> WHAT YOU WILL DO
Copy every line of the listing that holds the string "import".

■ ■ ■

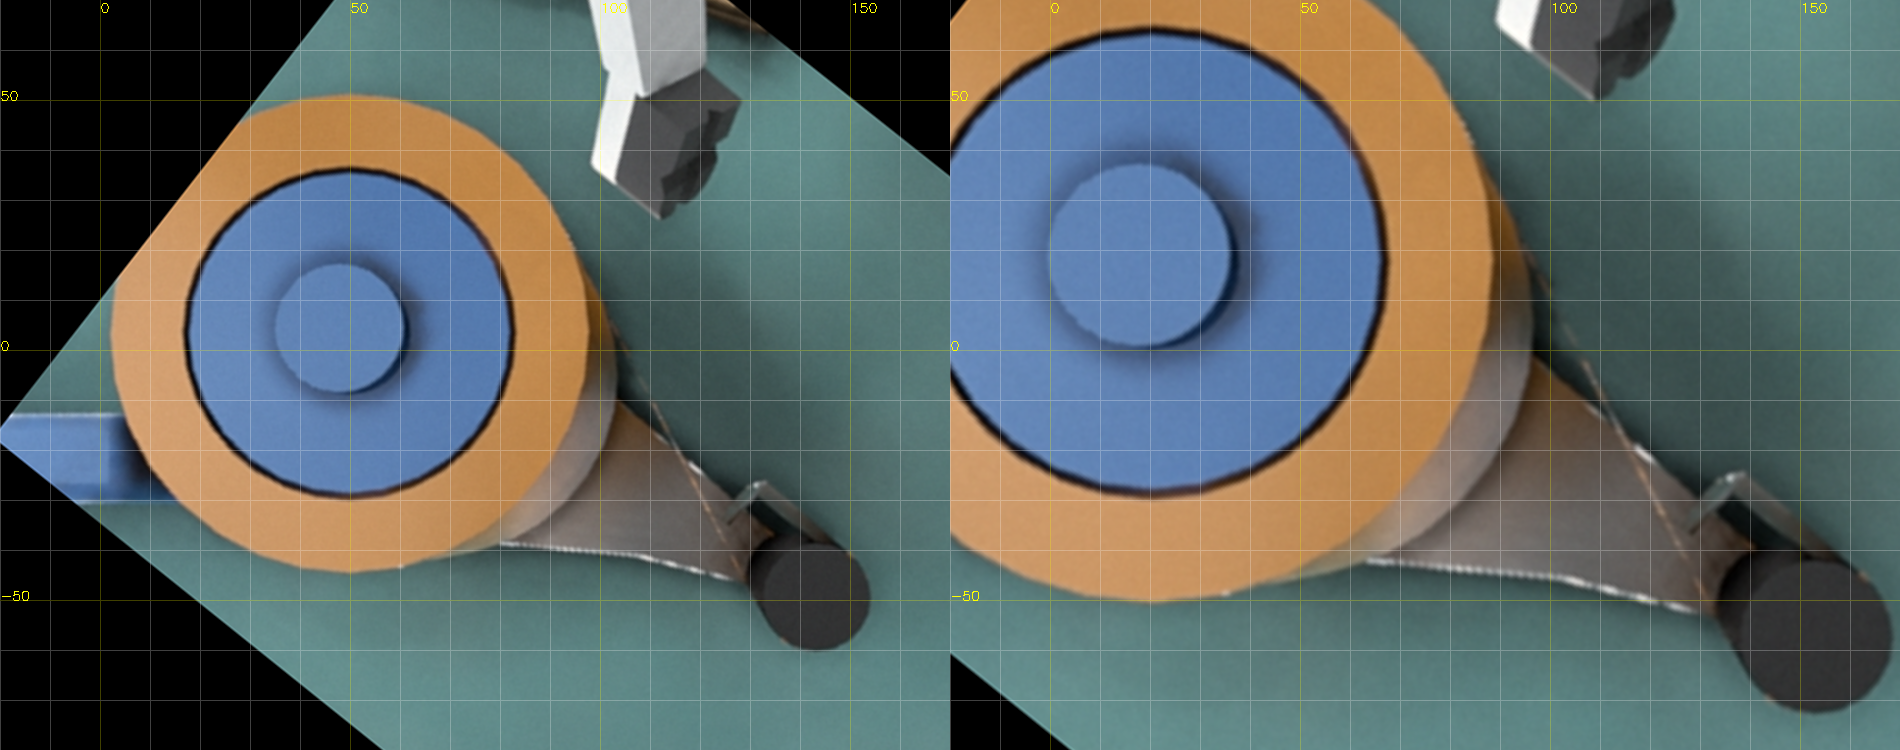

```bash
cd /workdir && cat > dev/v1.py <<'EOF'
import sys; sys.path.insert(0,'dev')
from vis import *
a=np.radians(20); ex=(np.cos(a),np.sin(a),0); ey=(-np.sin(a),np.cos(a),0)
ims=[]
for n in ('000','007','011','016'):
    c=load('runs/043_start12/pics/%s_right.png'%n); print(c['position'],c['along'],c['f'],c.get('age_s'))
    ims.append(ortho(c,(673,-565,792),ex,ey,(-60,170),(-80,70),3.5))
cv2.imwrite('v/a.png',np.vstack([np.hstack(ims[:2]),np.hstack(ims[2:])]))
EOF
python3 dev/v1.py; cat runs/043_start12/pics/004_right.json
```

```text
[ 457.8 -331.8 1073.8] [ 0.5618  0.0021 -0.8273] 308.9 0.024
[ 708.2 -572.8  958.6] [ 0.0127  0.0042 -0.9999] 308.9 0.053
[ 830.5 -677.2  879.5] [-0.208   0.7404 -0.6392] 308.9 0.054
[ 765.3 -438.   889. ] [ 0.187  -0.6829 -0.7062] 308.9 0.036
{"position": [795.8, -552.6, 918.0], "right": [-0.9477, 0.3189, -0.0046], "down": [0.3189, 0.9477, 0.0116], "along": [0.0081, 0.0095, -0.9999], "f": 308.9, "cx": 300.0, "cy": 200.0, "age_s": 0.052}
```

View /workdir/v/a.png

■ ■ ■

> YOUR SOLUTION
import sys; sys.path.insert(0,'dev')
from vis import *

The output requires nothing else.